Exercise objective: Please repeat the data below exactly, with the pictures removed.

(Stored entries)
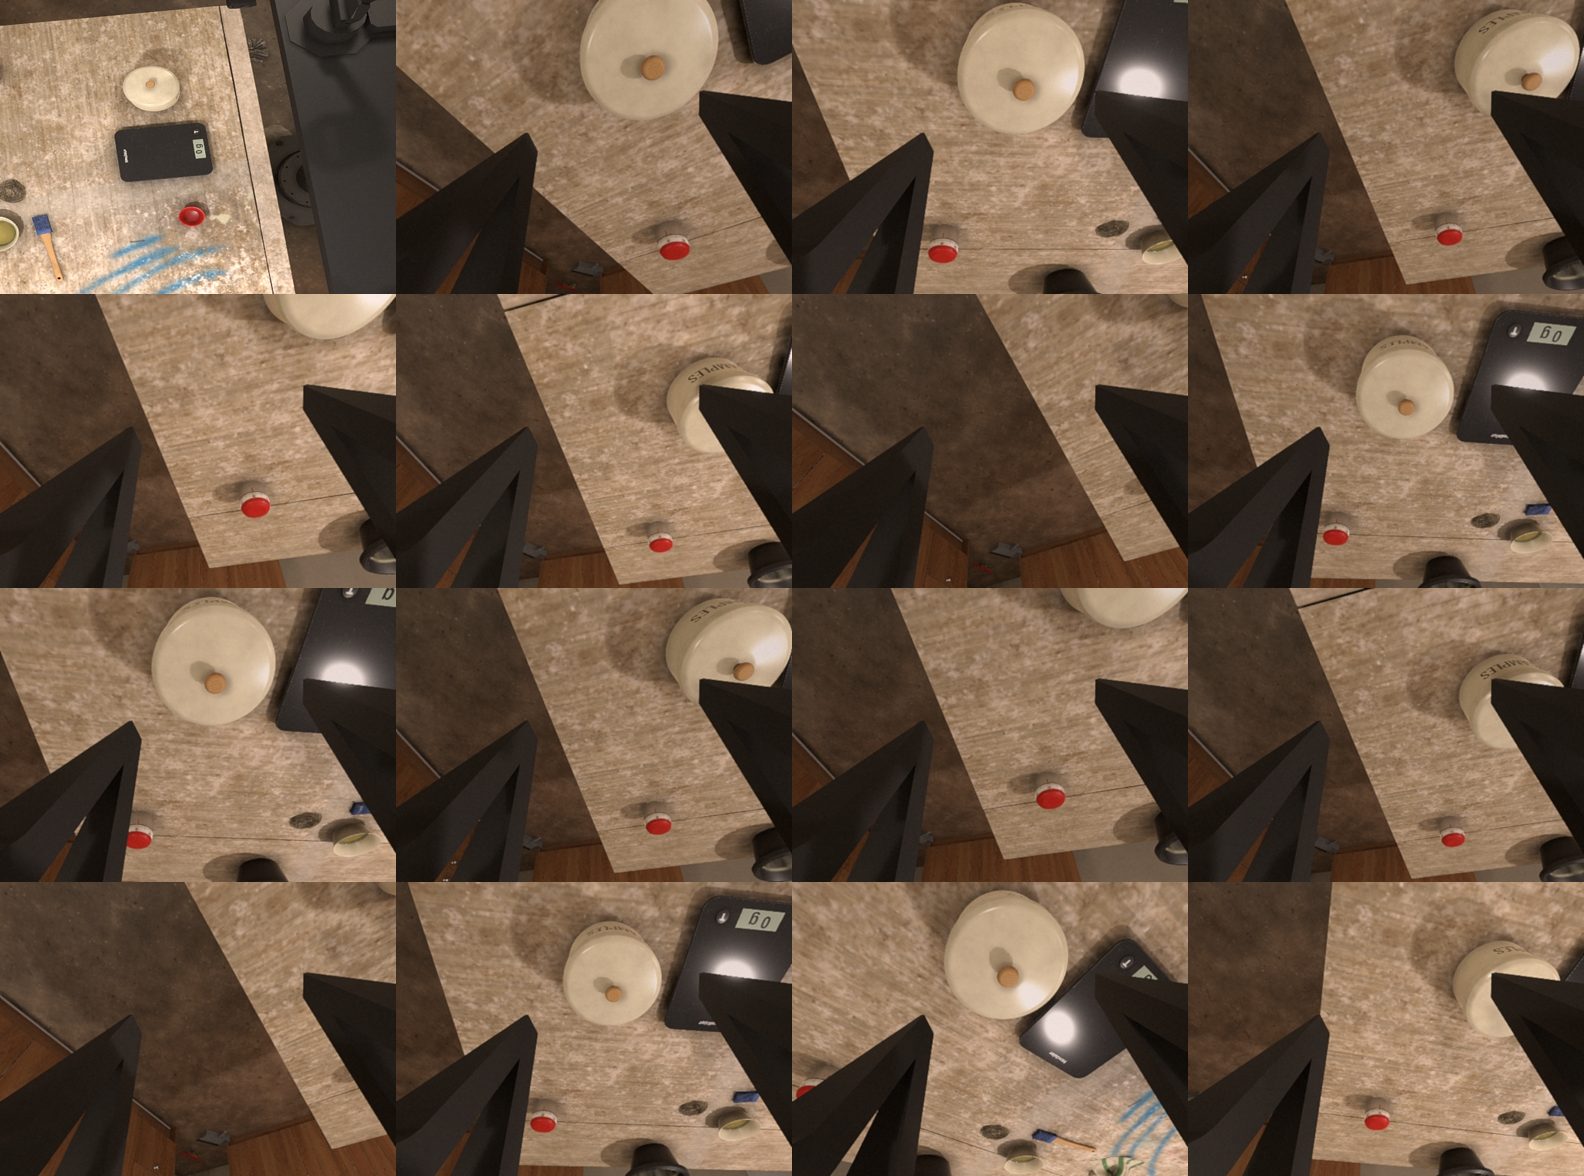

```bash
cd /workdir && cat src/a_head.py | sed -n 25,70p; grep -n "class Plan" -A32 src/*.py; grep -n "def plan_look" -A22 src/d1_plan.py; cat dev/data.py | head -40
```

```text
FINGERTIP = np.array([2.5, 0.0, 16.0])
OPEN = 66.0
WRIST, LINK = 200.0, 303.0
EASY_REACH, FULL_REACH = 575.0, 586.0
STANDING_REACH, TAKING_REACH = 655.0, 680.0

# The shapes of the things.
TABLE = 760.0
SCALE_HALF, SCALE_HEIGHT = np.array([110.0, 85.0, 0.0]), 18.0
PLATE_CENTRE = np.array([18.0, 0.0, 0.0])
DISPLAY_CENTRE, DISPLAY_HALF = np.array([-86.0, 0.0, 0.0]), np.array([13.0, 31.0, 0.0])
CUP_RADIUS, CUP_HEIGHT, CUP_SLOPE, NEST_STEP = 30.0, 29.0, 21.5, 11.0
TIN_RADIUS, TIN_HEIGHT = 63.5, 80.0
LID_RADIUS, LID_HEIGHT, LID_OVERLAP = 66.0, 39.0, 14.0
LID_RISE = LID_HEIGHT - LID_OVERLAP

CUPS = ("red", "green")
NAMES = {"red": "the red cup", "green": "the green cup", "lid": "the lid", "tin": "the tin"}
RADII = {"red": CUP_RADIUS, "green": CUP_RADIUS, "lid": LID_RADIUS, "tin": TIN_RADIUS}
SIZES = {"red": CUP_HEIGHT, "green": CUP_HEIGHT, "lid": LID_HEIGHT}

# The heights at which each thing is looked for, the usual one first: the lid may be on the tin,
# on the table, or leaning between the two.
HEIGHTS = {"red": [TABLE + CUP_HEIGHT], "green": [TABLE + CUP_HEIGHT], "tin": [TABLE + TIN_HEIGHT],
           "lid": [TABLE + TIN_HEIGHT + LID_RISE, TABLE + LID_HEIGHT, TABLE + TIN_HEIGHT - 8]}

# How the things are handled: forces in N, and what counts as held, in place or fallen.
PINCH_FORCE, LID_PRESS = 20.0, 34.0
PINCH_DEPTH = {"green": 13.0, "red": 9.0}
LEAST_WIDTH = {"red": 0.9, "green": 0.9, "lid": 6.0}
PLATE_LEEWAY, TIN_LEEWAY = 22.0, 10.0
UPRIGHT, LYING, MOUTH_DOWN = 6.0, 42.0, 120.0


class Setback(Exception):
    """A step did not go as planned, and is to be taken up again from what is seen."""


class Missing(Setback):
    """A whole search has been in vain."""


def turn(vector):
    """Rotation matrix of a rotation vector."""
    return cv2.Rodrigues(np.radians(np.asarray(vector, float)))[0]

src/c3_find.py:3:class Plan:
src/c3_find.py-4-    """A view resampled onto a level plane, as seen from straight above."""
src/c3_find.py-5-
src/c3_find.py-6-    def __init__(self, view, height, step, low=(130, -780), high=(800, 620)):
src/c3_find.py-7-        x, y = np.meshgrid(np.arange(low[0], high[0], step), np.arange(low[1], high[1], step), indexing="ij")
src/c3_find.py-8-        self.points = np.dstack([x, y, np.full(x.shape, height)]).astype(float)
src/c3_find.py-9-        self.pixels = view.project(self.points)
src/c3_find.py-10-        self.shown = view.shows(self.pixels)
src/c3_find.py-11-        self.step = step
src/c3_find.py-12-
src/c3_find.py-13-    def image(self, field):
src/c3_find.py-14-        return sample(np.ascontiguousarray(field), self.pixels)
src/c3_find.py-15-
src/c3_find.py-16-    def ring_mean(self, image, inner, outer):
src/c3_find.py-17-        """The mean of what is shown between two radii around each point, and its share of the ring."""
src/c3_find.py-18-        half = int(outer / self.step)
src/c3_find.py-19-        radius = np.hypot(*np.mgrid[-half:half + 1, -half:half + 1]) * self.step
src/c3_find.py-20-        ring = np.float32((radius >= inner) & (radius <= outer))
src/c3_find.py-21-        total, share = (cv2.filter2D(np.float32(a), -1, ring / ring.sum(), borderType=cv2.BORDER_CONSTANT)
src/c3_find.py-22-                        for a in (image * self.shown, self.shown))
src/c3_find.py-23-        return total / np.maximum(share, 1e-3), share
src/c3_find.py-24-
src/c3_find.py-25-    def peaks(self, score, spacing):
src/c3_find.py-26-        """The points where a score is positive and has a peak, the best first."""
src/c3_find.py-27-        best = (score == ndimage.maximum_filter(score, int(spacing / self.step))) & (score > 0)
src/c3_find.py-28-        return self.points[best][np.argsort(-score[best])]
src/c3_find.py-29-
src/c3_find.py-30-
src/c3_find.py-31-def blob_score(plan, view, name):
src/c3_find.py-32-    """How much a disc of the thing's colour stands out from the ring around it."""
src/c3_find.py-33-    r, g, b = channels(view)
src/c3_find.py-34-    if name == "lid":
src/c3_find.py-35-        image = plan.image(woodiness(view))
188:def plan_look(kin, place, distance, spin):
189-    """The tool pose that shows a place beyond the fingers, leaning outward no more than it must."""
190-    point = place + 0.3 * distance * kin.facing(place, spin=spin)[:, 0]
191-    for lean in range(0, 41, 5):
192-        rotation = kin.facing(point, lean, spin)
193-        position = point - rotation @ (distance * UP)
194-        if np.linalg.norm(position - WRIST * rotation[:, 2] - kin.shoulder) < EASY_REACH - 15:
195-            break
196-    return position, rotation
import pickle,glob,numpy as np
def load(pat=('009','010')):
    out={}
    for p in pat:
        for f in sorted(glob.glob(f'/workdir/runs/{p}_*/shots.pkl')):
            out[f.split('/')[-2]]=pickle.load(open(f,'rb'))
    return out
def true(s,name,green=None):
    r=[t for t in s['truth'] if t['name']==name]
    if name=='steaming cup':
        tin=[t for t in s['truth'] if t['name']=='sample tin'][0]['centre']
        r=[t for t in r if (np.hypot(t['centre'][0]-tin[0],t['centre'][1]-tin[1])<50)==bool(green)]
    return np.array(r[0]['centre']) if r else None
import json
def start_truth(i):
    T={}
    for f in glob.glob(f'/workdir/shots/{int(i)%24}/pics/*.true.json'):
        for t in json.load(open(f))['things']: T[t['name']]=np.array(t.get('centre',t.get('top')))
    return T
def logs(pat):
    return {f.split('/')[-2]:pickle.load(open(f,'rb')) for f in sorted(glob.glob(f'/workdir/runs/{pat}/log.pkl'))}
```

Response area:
```bash
cd /workdir && cat src/a_head.py | sed -n 25,70p; grep -n "class Plan" -A32 src/*.py; grep -n "def plan_look" -A22 src/d1_plan.py; cat dev/data.py | head -40
```

```text
FINGERTIP = np.array([2.5, 0.0, 16.0])
OPEN = 66.0
WRIST, LINK = 200.0, 303.0
EASY_REACH, FULL_REACH = 575.0, 586.0
STANDING_REACH, TAKING_REACH = 655.0, 680.0

# The shapes of the things.
TABLE = 760.0
SCALE_HALF, SCALE_HEIGHT = np.array([110.0, 85.0, 0.0]), 18.0
PLATE_CENTRE = np.array([18.0, 0.0, 0.0])
DISPLAY_CENTRE, DISPLAY_HALF = np.array([-86.0, 0.0, 0.0]), np.array([13.0, 31.0, 0.0])
CUP_RADIUS, CUP_HEIGHT, CUP_SLOPE, NEST_STEP = 30.0, 29.0, 21.5, 11.0
TIN_RADIUS, TIN_HEIGHT = 63.5, 80.0
LID_RADIUS, LID_HEIGHT, LID_OVERLAP = 66.0, 39.0, 14.0
LID_RISE = LID_HEIGHT - LID_OVERLAP

CUPS = ("red", "green")
NAMES = {"red": "the red cup", "green": "the green cup", "lid": "the lid", "tin": "the tin"}
RADII = {"red": CUP_RADIUS, "green": CUP_RADIUS, "lid": LID_RADIUS, "tin": TIN_RADIUS}
SIZES = {"red": CUP_HEIGHT, "green": CUP_HEIGHT, "lid": LID_HEIGHT}

# The heights at which each thing is looked for, the usual one first: the lid may be on the tin,
# on the table, or leaning between the two.
HEIGHTS = {"red": [TABLE + CUP_HEIGHT], "green": [TABLE + CUP_HEIGHT], "tin": [TABLE + TIN_HEIGHT],
           "lid": [TABLE + TIN_HEIGHT + LID_RISE, TABLE + LID_HEIGHT, TABLE + TIN_HEIGHT - 8]}

# How the things are handled: forces in N, and what counts as held, in place or fallen.
PINCH_FORCE, LID_PRESS = 20.0, 34.0
PINCH_DEPTH = {"green": 13.0, "red": 9.0}
LEAST_WIDTH = {"red": 0.9, "green": 0.9, "lid": 6.0}
PLATE_LEEWAY, TIN_LEEWAY = 22.0, 10.0
UPRIGHT, LYING, MOUTH_DOWN = 6.0, 42.0, 120.0


class Setback(Exception):
    """A step did not go as planned, and is to be taken up again from what is seen."""


class Missing(Setback):
    """A whole search has been in vain."""


def turn(vector):
    """Rotation matrix of a rotation vector."""
    return cv2.Rodrigues(np.radians(np.asarray(vector, float)))[0]

src/c3_find.py:3:class Plan:
src/c3_find.py-4-    """A view resampled onto a level plane, as seen from straight above."""
src/c3_find.py-5-
src/c3_find.py-6-    def __init__(self, view, height, step, low=(130, -780), high=(800, 620)):
src/c3_find.py-7-        x, y = np.meshgrid(np.arange(low[0], high[0], step), np.arange(low[1], high[1], step), indexing="ij")
src/c3_find.py-8-        self.points = np.dstack([x, y, np.full(x.shape, height)]).astype(float)
src/c3_find.py-9-        self.pixels = view.project(self.points)
src/c3_find.py-10-        self.shown = view.shows(self.pixels)
src/c3_find.py-11-        self.step = step
src/c3_find.py-12-
src/c3_find.py-13-    def image(self, field):
src/c3_find.py-14-        return sample(np.ascontiguousarray(field), self.pixels)
src/c3_find.py-15-
src/c3_find.py-16-    def ring_mean(self, image, inner, outer):
src/c3_find.py-17-        """The mean of what is shown between two radii around each point, and its share of the ring."""
src/c3_find.py-18-        half = int(outer / self.step)
src/c3_find.py-19-        radius = np.hypot(*np.mgrid[-half:half + 1, -half:half + 1]) * self.step
src/c3_find.py-20-        ring = np.float32((radius >= inner) & (radius <= outer))
src/c3_find.py-21-        total, share = (cv2.filter2D(np.float32(a), -1, ring / ring.sum(), borderType=cv2.BORDER_CONSTANT)
src/c3_find.py-22-                        for a in (image * self.shown, self.shown))
src/c3_find.py-23-        return total / np.maximum(share, 1e-3), share
src/c3_find.py-24-
src/c3_find.py-25-    def peaks(self, score, spacing):
src/c3_find.py-26-        """The points where a score is positive and has a peak, the best first."""
src/c3_find.py-27-        best = (score == ndimage.maximum_filter(score, int(spacing / self.step))) & (score > 0)
src/c3_find.py-28-        return self.points[best][np.argsort(-score[best])]
src/c3_find.py-29-
src/c3_find.py-30-
src/c3_find.py-31-def blob_score(plan, view, name):
src/c3_find.py-32-    """How much a disc of the thing's colour stands out from the ring around it."""
src/c3_find.py-33-    r, g, b = channels(view)
src/c3_find.py-34-    if name == "lid":
src/c3_find.py-35-        image = plan.image(woodiness(view))
188:def plan_look(kin, place, distance, spin):
189-    """The tool pose that shows a place beyond the fingers, leaning outward no more than it must."""
190-    point = place + 0.3 * distance * kin.facing(place, spin=spin)[:, 0]
191-    for lean in range(0, 41, 5):
192-        rotation = kin.facing(point, lean, spin)
193-        position = point - rotation @ (distance * UP)
194-        if np.linalg.norm(position - WRIST * rotation[:, 2] - kin.shoulder) < EASY_REACH - 15:
195-            break
196-    return position, rotation
import pickle,glob,numpy as np
def load(pat=('009','010')):
    out={}
    for p in pat:
        for f in sorted(glob.glob(f'/workdir/runs/{p}_*/shots.pkl')):
            out[f.split('/')[-2]]=pickle.load(open(f,'rb'))
    return out
def true(s,name,green=None):
    r=[t for t in s['truth'] if t['name']==name]
    if name=='steaming cup':
        tin=[t for t in s['truth'] if t['name']=='sample tin'][0]['centre']
        r=[t for t in r if (np.hypot(t['centre'][0]-tin[0],t['centre'][1]-tin[1])<50)==bool(green)]
    return np.array(r[0]['centre']) if r else None
import json
def start_truth(i):
    T={}
    for f in glob.glob(f'/workdir/shots/{int(i)%24}/pics/*.true.json'):
        for t in json.load(open(f))['things']: T[t['name']]=np.array(t.get('centre',t.get('top')))
    return T
def logs(pat):
    return {f.split('/')[-2]:pickle.load(open(f,'rb')) for f in sorted(glob.glob(f'/workdir/runs/{pat}/log.pkl'))}
```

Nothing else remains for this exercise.